The biggest blow is the tragic death of so many people. Some died of heart attacks while standing in long queues, some BLOs committed suicide due to heavy workload and mental stress. Others took their lives out of despair for not being able to collect the right papers. In the state's ledgers, they might be mere 'side effects of the process'! But each had a family, dreams, and a life. The state did not ask for their work or their papers; it asked for their lives. The responsibility for these deaths lies with those who have made paper more valuable than life.
THE DRAMA OF ACCOUNTABILITY
After the failure and tragic results of this massive undertaking, has anyone taken responsibility? Has the ECI admitted the mistake and apologised? No. Sometimes the excuse of infiltrators, sometimes the complexity of old laws, and sometimes the blame is shifted to the failure of the local administration.
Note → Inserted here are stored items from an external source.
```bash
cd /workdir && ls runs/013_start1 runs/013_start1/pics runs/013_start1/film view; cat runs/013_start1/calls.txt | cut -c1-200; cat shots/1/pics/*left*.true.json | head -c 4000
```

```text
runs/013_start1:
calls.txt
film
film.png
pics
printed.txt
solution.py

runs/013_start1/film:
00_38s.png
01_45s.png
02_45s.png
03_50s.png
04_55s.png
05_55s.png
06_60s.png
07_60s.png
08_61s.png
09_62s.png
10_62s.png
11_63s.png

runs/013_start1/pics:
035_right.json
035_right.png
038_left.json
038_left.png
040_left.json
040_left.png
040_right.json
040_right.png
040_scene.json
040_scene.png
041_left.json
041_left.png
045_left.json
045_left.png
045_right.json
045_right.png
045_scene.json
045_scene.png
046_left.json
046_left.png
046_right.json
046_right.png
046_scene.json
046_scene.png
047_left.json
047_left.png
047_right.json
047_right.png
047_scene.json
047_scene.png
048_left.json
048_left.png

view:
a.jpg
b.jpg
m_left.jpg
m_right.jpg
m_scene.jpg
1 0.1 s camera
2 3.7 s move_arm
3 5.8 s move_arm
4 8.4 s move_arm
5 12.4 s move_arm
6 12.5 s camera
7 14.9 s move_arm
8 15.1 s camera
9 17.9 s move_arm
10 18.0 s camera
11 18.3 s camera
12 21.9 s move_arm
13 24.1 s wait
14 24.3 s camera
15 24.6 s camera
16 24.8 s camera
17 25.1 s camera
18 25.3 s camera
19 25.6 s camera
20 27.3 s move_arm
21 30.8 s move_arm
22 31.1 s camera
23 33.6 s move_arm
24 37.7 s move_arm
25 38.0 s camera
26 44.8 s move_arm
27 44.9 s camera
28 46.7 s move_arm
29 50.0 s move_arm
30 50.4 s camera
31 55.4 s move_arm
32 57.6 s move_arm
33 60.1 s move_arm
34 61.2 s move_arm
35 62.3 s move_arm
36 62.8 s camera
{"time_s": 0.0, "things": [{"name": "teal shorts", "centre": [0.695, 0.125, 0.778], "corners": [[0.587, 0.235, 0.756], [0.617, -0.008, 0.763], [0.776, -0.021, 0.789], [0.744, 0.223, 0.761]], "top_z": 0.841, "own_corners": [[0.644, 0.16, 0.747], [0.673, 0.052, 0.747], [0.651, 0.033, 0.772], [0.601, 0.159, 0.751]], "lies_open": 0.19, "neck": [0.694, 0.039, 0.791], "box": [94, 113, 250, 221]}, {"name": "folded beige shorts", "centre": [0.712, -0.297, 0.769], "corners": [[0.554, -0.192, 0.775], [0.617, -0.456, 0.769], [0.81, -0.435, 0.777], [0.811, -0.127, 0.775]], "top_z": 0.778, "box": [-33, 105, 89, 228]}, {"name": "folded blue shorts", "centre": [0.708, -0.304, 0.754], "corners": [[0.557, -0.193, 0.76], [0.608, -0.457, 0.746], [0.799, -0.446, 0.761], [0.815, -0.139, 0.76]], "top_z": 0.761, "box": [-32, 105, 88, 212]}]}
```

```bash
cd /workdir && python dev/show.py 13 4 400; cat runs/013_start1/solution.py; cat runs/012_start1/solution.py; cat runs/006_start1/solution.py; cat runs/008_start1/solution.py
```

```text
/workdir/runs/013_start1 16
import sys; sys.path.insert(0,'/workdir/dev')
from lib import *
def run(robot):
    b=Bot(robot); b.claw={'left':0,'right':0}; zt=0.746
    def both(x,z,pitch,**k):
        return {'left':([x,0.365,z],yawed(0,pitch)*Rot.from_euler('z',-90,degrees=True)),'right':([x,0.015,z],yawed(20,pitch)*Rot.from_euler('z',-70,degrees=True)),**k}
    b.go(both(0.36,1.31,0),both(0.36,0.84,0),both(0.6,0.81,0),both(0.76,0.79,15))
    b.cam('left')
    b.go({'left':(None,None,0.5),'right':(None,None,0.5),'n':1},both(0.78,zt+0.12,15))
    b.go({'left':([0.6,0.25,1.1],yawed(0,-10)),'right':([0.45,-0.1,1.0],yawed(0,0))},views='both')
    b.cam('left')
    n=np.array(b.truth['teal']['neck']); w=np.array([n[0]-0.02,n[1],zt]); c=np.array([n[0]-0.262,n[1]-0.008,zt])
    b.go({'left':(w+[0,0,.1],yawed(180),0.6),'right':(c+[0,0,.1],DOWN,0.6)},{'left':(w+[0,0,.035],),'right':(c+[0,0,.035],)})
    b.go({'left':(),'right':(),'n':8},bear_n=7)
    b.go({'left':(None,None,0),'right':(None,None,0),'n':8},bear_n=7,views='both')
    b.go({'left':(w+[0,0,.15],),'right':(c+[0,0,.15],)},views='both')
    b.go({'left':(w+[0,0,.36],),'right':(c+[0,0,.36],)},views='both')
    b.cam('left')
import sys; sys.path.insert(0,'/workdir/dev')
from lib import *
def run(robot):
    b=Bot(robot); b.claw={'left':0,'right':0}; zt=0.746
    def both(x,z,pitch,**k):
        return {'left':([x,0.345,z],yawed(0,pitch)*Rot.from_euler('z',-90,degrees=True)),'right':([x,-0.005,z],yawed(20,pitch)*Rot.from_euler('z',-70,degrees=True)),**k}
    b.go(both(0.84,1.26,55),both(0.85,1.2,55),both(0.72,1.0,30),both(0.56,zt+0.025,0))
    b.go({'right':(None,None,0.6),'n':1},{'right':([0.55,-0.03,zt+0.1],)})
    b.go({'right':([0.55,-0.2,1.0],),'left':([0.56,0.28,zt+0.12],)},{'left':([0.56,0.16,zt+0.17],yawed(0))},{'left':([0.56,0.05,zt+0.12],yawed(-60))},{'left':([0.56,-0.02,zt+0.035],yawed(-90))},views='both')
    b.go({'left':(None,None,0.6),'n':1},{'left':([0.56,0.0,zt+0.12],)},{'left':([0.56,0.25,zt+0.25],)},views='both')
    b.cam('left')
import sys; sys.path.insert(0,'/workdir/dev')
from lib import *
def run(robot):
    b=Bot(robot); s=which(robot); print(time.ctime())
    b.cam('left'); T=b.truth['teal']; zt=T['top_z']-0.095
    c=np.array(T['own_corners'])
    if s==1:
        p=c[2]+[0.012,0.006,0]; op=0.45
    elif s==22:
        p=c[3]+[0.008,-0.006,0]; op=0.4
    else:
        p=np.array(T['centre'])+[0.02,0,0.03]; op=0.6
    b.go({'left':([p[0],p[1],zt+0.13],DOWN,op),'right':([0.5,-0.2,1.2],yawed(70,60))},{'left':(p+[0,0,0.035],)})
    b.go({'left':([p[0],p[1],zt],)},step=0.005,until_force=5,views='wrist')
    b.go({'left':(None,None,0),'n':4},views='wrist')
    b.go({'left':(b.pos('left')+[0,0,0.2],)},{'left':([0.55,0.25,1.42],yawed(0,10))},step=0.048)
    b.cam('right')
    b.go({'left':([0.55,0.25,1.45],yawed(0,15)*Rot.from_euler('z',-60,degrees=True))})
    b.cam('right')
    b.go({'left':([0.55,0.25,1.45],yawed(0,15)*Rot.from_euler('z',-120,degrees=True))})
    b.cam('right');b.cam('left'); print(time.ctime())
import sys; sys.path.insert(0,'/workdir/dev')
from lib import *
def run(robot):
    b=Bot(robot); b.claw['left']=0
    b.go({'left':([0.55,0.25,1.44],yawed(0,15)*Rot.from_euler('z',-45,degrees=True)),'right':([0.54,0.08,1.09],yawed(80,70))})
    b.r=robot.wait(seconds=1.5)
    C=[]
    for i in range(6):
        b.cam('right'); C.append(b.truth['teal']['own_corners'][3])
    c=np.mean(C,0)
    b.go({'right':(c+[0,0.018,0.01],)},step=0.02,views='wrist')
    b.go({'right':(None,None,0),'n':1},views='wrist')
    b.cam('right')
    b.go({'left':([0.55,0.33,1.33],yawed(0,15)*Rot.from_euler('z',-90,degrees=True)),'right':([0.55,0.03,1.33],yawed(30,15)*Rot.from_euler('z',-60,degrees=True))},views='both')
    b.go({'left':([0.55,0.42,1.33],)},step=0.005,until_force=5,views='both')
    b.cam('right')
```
In reality, the entire process has been designed so that the ultimate responsibility never falls on the top policy makers. This is a cruel administrative travesty. This aggressive process makes it clear that for the government, political objectives and vote-bank arithmetic are more important than human life.
This whole process has taught us that if the state desires, any ordinary citizen can be instantly made an 'outsider' and that citizenship is not a birth right, but merely a 'temporary privilege granted by the state'. So many deaths, the harassment of millions, and waste of thousands of crores of rupees — this is not just an administrative error, but a 'state crime', a severe attack on the country's democratic structure and the fundamental rights of its people.
THE FIGHT TO PROTECT RIGHTS
However, the fight cannot pause here. We must be focused on standing resolutely with the masses — especially the poor, the elderly, and the illiterate —who are frantically searching for documents and crushed by bureaucratic pressure. This must include widespread community education. We must actively organise camps to make citizens aware of the necessary documents, their legal rights, and the step-by-step process of filing claims and objections, thereby neutralising the state's malicious strategy of spreading fear and confusion.
HUMANITY CRUSHED BY NUMBERS
The number of bogus/false voters is on an average is 60–70 per booth, and this constitute the fundamental basis of Trinamool's victories, as Trinamool casts fraudulent votes in their names. Our unwavering objective is to aggressively challenge the flawed list the moment it drops on December 16th. We must mobilise immediately to meticulously identify and ensure the exclusion of every fake voter — the deceased, bogus, shifted, and duplicates. Simultaneously, our absolute mandate is to guarantee that not a single genuine, eligible citizen is expunged in this conspiracy of darkness. We must document every instance of official malpractice and bureaucratic negligence, building a case to hold system administrators accountable for the havoc they have wreaked.
This is not merely a paperwork war; this is a decisive battle for human rights, dignity, and the defence of democracy. This effort is essential to restore faith in the electoral process, proving that people's power is supreme. This is the real fight, and we must wage it both on the ground and in the public discourse.